The Disaster Artist James Franco Dave Franco

Paul Scheer, it has to be said is the most likeable of all the players as Raphael Smadja the director of photography who clashes with Wiseau on everything, but cannot stand by and allow him to embarrass poor Danielle a minute longer. While the raft of cameos come in floods – Alison Brie (Dave Franco’s wife) as Greg’s girlfriend, Megan Mullally as Greg’s mother, Hannibal Buress and Jason Mantzoukas as the owners of the studio stage Wiseau hires. Zac Efron gets great laughs as Dan Janjigian who plays thug Chris-R with his usual flair for deadpan humour while Melanie Griffith, Sharon Stone and Bryan Cranston get one scene cameos as Jean Shelton, Iris Burton, and Bryan Cranston.

But really, the film is a triumph for how Franco manages to make such a clear failure into a triumph. Wiseau speaks of wanting a planet on which he can have nothing but love and goodness and happiness, but is confused when his searing drama doesn’t get cries but laughs. It takes his pal Greg to point out that people laughing and having a good time is the one thing he wanted the most.

It must also be said that the costume design by Brenda Abbandandolo is a triumph, managing to get the costumes exactly right for the film-within-a-film recreating the garish, awful look from The Room as well as capturing the look of the late 90s and early 00s.

When the end comes and the credits play scenes from the original film with the Franco cast doing their renditions, it’s hard not to wish there was a whole shot-for-shot remake of The Room by the cast, but the original is such a singular, one of a kind film that it could never be done again.

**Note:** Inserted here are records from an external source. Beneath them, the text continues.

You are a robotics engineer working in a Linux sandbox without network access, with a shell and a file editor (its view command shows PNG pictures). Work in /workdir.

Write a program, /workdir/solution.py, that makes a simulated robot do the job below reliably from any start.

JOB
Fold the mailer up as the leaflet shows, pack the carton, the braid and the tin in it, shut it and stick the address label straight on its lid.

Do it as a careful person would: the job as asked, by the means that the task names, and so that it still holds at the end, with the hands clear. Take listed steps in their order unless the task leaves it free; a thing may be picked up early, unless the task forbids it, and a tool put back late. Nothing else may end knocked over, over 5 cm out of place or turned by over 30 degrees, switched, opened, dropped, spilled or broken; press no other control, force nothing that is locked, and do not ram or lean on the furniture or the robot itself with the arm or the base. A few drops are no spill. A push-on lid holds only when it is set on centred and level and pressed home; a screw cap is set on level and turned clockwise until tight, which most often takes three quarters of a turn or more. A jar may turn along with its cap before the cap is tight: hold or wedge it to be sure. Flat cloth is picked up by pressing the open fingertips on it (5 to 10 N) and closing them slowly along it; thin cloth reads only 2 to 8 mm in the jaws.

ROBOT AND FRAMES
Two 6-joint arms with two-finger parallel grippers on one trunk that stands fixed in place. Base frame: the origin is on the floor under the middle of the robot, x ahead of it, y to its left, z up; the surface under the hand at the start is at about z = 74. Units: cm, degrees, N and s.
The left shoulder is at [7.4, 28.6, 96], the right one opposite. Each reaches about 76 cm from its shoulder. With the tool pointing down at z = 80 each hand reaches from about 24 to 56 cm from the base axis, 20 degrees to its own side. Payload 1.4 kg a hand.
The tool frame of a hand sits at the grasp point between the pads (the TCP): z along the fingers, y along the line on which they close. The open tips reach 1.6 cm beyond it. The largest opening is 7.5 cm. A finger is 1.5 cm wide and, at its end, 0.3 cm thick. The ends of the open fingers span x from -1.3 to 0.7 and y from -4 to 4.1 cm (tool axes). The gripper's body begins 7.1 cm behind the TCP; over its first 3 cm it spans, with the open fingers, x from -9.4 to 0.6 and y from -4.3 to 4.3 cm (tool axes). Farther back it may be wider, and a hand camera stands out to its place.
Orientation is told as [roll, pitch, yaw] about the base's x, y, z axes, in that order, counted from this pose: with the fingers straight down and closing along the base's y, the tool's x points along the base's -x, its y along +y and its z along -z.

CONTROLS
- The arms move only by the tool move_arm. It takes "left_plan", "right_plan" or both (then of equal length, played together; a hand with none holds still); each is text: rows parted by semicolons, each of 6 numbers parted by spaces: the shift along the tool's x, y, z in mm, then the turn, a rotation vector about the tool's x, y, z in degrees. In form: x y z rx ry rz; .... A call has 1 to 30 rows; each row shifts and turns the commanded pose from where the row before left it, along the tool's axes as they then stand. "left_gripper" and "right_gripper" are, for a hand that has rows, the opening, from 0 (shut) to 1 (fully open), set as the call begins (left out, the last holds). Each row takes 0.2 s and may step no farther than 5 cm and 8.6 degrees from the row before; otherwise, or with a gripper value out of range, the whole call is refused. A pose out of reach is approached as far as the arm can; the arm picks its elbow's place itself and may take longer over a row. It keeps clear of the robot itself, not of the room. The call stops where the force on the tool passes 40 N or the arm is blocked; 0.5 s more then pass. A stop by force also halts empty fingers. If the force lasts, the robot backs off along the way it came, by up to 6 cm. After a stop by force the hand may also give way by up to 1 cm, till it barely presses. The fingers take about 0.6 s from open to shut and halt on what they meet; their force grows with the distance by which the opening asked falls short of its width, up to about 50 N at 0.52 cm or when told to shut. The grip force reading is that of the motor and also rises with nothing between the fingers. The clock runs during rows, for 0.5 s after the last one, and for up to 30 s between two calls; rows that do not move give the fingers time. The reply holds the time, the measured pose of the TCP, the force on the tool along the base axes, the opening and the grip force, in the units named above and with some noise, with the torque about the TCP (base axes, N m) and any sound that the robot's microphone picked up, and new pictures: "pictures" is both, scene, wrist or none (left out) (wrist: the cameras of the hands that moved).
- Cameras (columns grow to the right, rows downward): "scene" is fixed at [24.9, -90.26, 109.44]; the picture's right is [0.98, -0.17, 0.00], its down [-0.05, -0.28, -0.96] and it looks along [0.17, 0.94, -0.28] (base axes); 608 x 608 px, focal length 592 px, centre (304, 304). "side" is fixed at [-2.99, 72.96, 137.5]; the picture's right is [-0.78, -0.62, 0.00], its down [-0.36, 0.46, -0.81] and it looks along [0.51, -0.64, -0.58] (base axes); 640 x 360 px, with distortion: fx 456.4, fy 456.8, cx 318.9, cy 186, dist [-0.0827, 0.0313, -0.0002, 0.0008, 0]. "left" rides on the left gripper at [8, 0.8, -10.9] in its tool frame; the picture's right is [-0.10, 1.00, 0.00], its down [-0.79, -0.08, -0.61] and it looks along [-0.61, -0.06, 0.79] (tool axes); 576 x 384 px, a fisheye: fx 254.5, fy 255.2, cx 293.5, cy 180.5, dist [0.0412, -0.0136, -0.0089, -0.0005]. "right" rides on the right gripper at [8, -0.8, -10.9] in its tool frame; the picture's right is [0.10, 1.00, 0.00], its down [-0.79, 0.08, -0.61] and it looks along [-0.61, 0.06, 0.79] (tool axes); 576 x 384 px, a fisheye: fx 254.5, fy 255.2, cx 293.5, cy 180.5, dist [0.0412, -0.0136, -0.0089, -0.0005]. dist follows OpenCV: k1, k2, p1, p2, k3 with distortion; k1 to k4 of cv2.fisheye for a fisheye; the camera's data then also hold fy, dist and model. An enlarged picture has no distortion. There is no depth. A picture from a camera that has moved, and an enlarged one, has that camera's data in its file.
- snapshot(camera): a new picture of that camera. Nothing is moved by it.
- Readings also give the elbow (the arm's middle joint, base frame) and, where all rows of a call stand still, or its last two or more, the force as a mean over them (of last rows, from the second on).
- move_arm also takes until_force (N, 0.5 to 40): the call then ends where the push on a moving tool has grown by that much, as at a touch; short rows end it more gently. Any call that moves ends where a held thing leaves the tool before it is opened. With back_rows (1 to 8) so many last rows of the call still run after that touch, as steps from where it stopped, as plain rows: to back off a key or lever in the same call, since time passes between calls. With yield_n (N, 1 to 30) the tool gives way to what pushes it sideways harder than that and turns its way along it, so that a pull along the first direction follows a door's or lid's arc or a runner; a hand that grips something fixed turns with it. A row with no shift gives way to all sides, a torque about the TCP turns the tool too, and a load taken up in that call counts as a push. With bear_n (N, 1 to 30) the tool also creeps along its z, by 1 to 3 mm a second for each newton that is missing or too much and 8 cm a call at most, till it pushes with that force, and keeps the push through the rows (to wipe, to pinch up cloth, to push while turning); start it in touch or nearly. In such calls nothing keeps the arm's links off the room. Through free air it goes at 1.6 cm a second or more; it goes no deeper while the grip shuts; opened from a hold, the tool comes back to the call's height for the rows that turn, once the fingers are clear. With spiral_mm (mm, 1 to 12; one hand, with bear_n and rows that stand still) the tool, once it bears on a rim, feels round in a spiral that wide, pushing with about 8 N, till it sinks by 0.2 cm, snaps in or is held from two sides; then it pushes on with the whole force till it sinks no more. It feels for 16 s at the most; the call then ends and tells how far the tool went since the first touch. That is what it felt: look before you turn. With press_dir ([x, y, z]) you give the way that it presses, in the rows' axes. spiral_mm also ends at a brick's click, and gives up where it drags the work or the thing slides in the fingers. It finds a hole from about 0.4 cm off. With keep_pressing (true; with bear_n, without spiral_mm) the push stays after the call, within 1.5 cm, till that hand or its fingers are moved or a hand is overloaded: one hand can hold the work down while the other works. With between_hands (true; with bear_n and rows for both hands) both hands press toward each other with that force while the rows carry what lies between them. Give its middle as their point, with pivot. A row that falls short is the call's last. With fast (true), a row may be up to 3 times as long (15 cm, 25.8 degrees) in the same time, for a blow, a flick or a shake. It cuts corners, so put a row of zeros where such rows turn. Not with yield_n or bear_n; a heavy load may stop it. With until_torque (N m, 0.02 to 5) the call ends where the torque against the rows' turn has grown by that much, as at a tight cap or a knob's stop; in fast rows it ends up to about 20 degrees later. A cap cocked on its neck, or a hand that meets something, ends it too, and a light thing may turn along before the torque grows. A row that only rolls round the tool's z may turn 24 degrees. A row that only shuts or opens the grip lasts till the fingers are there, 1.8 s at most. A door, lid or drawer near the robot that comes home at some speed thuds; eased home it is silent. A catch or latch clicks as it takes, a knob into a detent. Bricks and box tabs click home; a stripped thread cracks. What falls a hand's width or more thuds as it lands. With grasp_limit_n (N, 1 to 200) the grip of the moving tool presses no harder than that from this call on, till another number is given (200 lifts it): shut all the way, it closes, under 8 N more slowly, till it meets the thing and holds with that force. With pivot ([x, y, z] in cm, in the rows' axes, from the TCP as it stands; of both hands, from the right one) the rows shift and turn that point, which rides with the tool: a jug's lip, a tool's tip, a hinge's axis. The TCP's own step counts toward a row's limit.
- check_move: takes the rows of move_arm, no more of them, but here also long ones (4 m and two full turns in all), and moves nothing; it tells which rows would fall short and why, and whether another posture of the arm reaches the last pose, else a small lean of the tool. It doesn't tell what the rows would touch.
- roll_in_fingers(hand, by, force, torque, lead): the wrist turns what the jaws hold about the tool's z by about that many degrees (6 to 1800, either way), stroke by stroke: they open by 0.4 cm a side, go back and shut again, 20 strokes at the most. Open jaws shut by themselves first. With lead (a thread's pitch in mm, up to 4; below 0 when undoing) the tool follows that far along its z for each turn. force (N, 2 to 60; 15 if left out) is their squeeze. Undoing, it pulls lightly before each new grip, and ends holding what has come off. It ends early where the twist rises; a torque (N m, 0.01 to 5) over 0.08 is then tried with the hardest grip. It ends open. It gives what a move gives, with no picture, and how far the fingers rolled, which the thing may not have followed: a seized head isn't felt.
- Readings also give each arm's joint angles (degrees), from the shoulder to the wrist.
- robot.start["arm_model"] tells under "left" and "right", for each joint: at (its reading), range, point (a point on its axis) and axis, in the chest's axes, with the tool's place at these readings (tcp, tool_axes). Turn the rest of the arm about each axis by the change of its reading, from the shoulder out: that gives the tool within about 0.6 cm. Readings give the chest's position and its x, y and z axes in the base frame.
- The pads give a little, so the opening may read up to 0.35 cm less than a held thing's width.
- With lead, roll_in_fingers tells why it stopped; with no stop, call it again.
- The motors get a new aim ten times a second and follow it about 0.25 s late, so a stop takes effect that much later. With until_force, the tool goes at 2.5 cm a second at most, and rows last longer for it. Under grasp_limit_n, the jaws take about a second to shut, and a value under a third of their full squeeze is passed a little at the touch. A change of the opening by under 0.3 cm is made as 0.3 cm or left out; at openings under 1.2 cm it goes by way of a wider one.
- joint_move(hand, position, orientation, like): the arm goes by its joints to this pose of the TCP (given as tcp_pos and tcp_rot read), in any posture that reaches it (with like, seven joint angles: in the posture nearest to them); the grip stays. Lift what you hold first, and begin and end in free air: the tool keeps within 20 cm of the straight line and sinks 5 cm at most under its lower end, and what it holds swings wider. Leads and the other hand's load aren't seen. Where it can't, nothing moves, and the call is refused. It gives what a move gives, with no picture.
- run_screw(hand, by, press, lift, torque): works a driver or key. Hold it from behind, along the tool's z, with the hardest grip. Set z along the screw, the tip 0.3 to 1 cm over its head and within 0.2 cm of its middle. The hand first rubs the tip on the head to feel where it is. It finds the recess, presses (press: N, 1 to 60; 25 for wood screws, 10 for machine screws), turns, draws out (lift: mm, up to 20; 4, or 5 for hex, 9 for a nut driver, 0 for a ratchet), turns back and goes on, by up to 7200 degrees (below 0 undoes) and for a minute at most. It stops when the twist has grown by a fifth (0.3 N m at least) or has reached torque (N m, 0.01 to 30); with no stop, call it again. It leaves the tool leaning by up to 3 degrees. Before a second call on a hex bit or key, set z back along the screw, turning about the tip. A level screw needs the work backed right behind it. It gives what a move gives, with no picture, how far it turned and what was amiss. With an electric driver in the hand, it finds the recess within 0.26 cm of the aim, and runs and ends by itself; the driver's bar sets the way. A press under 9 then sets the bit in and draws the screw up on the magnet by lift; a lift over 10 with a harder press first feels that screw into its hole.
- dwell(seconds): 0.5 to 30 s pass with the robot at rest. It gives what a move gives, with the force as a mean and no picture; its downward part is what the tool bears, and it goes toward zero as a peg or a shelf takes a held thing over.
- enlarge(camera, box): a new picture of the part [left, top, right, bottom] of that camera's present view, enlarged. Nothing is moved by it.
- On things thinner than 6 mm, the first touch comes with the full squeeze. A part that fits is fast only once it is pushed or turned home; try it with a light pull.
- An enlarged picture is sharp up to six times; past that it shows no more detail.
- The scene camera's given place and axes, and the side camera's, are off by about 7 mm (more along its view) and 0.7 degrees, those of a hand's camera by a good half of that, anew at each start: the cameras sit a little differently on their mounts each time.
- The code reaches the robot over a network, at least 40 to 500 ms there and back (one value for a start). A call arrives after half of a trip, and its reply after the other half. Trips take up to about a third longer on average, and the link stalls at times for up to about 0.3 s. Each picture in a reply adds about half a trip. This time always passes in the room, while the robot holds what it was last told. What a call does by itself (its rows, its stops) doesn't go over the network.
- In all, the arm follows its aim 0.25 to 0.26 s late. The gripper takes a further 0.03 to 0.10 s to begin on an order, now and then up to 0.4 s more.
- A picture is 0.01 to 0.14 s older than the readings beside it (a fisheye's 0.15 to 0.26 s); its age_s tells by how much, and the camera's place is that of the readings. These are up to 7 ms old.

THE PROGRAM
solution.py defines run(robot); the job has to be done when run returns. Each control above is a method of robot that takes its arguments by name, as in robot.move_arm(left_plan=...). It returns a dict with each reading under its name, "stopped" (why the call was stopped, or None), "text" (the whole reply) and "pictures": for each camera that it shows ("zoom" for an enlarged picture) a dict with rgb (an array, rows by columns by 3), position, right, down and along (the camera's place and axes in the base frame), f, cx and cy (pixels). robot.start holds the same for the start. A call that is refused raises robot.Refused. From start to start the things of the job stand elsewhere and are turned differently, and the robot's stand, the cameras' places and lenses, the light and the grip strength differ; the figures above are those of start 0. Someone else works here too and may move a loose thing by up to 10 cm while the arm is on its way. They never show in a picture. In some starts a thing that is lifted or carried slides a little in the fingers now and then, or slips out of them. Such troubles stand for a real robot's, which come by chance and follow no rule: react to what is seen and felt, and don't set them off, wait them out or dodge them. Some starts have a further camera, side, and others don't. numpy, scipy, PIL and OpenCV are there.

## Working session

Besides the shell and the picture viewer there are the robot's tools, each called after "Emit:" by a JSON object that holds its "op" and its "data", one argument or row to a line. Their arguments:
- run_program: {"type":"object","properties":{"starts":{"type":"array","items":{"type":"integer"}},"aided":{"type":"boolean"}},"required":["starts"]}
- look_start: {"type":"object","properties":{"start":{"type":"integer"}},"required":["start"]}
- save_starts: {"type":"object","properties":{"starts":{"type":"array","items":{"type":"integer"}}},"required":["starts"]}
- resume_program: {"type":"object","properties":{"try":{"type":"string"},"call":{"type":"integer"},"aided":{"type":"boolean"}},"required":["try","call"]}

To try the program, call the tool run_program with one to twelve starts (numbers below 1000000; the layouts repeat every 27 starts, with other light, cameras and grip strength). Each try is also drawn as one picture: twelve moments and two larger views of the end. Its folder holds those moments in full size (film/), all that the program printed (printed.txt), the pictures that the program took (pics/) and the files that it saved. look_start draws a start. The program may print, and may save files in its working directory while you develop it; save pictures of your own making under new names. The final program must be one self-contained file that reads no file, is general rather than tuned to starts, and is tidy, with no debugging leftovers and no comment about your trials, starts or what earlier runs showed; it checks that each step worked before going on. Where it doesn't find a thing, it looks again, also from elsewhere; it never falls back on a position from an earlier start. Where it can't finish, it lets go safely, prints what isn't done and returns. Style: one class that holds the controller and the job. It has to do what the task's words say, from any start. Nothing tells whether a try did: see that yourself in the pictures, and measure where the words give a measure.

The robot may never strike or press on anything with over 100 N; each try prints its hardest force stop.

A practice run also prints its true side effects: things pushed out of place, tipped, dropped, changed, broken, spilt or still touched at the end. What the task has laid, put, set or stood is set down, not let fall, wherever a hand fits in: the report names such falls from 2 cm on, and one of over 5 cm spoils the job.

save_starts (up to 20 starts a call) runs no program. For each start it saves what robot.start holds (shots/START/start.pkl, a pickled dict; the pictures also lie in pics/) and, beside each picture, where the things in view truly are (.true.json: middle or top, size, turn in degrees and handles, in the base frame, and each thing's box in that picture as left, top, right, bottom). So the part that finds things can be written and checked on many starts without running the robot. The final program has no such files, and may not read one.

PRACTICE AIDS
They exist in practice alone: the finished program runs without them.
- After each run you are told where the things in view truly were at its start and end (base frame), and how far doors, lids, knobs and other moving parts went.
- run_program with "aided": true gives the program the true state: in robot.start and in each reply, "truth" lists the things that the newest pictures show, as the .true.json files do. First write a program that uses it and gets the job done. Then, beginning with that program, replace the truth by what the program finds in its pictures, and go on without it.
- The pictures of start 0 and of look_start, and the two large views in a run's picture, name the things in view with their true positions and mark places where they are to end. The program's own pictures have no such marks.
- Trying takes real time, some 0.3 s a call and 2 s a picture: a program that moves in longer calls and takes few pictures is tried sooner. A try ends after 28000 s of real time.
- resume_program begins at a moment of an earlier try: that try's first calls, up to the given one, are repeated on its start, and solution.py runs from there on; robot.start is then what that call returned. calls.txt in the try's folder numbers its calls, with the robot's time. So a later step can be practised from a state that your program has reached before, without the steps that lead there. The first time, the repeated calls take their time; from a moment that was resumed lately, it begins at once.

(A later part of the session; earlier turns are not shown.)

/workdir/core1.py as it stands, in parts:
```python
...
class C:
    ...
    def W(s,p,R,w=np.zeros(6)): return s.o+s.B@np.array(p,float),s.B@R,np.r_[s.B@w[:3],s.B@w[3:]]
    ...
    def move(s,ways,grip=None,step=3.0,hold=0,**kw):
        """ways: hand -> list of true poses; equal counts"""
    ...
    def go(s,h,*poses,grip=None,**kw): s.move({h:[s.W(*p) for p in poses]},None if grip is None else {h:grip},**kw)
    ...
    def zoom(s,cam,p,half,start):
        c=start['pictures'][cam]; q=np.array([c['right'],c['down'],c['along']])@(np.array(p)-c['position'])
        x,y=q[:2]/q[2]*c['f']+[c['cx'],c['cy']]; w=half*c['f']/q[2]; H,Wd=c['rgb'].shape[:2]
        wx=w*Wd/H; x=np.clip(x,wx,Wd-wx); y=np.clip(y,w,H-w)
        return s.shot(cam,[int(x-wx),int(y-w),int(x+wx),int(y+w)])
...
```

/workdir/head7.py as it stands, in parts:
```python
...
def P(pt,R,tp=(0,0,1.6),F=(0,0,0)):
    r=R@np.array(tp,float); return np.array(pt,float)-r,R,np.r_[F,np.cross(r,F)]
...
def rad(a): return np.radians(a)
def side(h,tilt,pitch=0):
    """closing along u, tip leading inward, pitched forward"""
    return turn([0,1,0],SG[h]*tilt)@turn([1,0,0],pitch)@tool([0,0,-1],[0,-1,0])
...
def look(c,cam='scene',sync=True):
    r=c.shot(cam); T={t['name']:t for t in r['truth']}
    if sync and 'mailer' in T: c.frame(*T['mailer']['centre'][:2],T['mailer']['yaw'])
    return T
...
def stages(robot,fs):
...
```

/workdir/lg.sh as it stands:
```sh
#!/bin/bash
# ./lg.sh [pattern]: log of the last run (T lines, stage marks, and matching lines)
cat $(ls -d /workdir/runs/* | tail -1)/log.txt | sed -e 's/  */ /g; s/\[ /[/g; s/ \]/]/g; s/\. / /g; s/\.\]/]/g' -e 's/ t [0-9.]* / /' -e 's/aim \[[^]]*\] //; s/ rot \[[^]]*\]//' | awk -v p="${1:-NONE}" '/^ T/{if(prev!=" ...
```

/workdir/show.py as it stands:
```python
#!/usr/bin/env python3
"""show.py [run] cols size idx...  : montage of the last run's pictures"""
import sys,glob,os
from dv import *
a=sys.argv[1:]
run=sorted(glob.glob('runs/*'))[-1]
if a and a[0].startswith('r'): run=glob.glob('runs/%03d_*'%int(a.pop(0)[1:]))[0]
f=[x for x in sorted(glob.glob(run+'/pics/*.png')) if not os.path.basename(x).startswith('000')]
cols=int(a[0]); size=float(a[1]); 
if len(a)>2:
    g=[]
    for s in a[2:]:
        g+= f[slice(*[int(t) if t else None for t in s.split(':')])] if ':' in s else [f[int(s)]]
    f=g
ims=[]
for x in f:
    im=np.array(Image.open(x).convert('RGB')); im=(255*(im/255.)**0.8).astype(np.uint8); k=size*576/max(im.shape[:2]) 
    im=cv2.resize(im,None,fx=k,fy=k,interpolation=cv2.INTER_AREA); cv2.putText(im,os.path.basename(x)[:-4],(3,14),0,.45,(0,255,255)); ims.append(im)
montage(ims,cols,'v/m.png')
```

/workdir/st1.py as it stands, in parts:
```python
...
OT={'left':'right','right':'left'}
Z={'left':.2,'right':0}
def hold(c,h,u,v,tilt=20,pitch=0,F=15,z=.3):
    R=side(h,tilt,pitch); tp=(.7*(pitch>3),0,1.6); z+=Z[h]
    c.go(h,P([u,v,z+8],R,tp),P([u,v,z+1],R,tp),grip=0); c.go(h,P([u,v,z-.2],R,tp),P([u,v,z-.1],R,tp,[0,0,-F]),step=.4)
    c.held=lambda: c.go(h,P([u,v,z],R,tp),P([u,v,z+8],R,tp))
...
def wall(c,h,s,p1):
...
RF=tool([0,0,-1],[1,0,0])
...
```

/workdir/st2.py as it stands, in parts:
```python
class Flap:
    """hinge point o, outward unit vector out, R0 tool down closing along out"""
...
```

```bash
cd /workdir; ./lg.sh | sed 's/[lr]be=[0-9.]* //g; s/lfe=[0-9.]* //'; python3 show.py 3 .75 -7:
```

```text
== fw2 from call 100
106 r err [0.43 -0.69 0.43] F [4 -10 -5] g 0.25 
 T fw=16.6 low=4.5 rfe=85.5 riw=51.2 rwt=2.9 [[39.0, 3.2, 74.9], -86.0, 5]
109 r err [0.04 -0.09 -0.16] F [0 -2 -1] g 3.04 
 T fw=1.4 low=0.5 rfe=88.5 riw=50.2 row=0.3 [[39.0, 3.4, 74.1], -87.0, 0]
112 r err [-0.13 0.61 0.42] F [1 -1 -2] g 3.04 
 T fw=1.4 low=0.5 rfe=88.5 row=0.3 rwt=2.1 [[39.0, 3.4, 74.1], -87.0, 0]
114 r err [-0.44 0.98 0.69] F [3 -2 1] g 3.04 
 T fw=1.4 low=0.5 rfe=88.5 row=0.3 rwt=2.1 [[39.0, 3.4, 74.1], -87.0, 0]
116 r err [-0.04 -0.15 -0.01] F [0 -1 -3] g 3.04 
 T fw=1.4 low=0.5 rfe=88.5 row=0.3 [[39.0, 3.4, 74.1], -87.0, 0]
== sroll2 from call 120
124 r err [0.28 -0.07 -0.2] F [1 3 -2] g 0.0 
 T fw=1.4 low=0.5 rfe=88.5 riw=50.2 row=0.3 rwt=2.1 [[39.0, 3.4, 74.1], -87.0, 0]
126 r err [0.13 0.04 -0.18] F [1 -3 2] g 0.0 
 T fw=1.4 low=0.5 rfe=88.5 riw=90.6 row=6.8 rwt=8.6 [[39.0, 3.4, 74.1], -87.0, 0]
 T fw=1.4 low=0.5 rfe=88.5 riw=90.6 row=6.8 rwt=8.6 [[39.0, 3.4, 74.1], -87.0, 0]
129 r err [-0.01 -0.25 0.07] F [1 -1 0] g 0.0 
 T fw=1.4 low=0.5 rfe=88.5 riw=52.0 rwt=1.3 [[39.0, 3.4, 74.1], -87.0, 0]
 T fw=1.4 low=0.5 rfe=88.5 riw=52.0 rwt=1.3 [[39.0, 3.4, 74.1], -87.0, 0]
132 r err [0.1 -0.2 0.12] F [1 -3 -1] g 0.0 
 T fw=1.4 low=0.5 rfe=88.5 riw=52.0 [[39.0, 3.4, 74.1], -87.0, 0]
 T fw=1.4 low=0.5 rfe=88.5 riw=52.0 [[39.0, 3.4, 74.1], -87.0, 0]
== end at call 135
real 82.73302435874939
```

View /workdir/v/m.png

Instead, The Disaster Artist asks us to laugh with the film not at it, and to come to see Tommy Wiseau as Greg does, as a friend, and a strange man out of time, out of place and out of step but absolutely singular in his quest. We might not like his work, and we might think him an arrogant, confusingly rich, weirdly accented, non-specifically aged dick at some points, but we have to admire his sheer force of nature. As a buddy comedy, a film about brotherhood and about love, it’s one of the best of the year. Oh Hi Mark.